The next step is to mark the holes and drill holes in the steel plate that allow me to mount the steel plate with new M4 countersunk screw to the frame. I am using the same holes that where use to mount the aluminum extrusions. I was thinking to re-drill and re-tap the holes in the frame to M5, but I don't think that is really necessary. If it turns our to be, I can still do that later.

No updates for a while, but I learned a lot about the CAM Module in Fusion 360. I watched many youtube video, some good and a lot of bad ones.

Let´s get to the first problems. The T-Nut table is made of hollow 16mm extrusion profiles, not one plate. Those are mounted with M4 screws only on the front and the back of the mill frame.
There is no additional support for those over the whole distance from front to back, about 700mm.
Not really a ridget construction.

Meanwhile, I ordered some carbide 2 flute mills on Amazon. According to some other bloggers and YouTubers opinion, they are best suited for aluminum as the aluminum does not stick in the flutes.

Then I saw a video from CNC Kitchen in which Stefan used an attachment from GoCNC for his CNC router that did come really close to the idea that I had in my mind for a while.
Basically, it is a tray that has some T-Nut profiles glued in and allows you to mill with coolant and have a closed loop without the coolant running all over your router.
The "Liquimaster Pro" is a metal tray (345/530/45 mm) with the T-Nut profiles, a small pump for room fountains, a hose with a nozzle and you get a bottle of coolant.
As this looked good in the video I ordered it for 235,19€ including shipping for 12,90€(usually you can send big and heavy parcels here for around 6€!).

Well, I am not so sure what is "Pro" about this thing. The painted tray need to be clamped on the existing T-nut table with M4 screws. The little pump is also glued to the tray, not sure why.
There is a piece of foam that is put on the hose that sucks in the coolant from the tray, to prevent chips from being sucked into the pump. Well, that does not work at all.
Like in Stefan's video the nozzle was clogged with chips after a short time.
Also, there is nothing to mount the nozzle, so I used a piece of art made out of cable ties. I planned to 3D print something for that.

Maybe I should also mention that I asked per email how the profiles are mounted to the tray before I ordered. The answer was with "special" glue!

So I installed the "Liquimaster Pro" and prepared to mill my first part. The hose from the pump pushed the foam pice up every few minutes. So I had to put something on it.
And the coolant did not come out in a constant flow. I added some Water to the coolant to increase the volume to get a constant flow on the workpiece.

So far I looked promising:

Here you can see the cheap clamps and how they bent. Under the workpiece, I had a piece of thin wood as I did not want to mill in the profiles.

Here I already removed the nozzle from the hose as it was clogged with chips.

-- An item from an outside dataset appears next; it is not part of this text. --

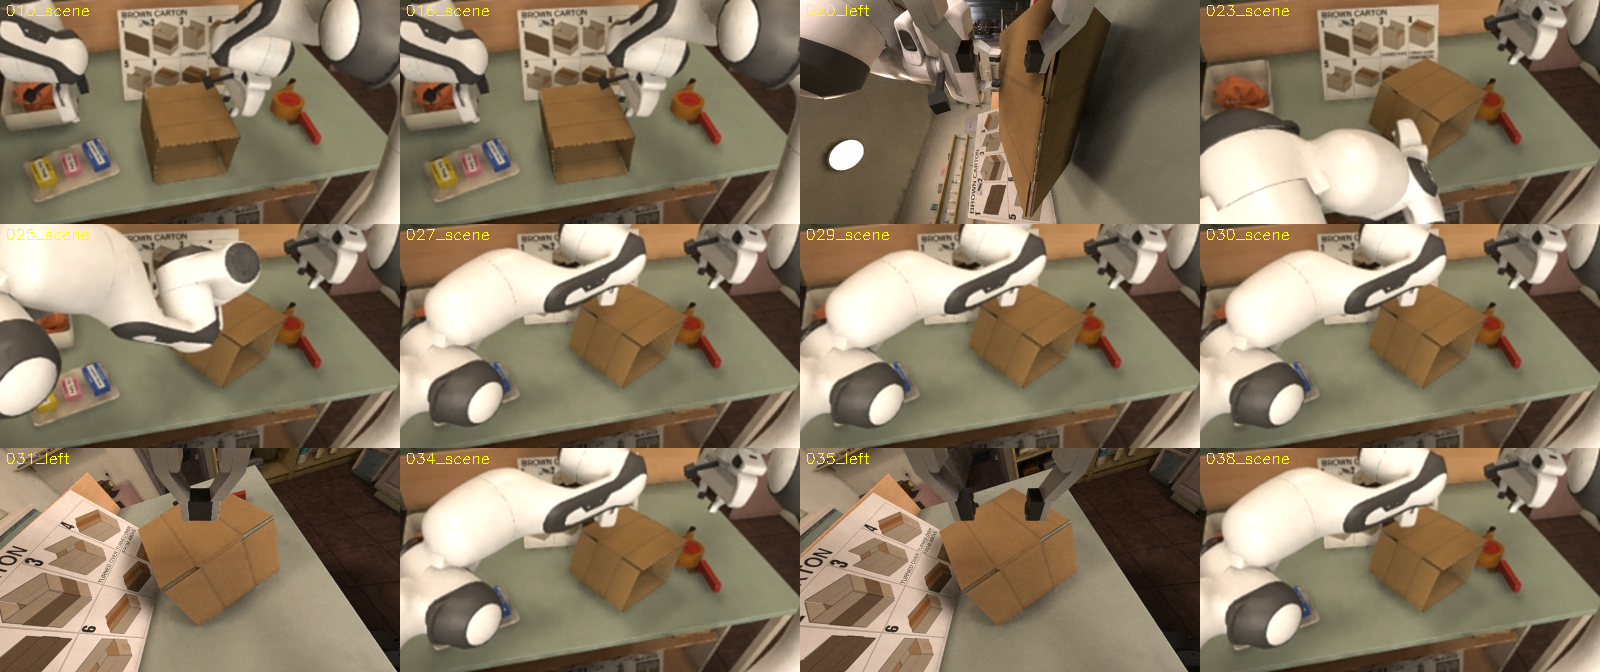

Until then I was really amazed that I spent the money to good use and made already plans in my head how to design a 3D printed mount for the nozzle. As this was my first part and also in aluminum I milled very slow with slow feed rates and 0.2mm layers.
As this seemed to take forever I left the mill to do something else in the meantime.
But when I came back to ma garage, the Liquimaster Pro was already torn into pieces.

What happened? As the mill bit was milling thru the bottom of the part, the thin remains caught on the flutes and lifted the part up. But it was clamped down? Yes, but the "special" glue did not withstand the force and both profiles came loose.
The bit milled a little in one of the profiles, took some bites out of the workpiece and then finally broke.
The small pump did not work anymore as well. I guess some chips are in the pump, and as it is glued to the tray I did not found an easy way to clean it.

Here are some picture from the workpiece:

Here you can see the big bites the mill bit took out of the workpiece and bent the edge.


The "special" glue is just some sparly attached silikon:

I guess I might be made some mistakes with the milling parameters for sure. But the "liquimaster Pro" is a piece of toy that does not hold up to the forces when milling metal and something goes wrong.
The whole construction is a joke and charing more than 200€ is extreme.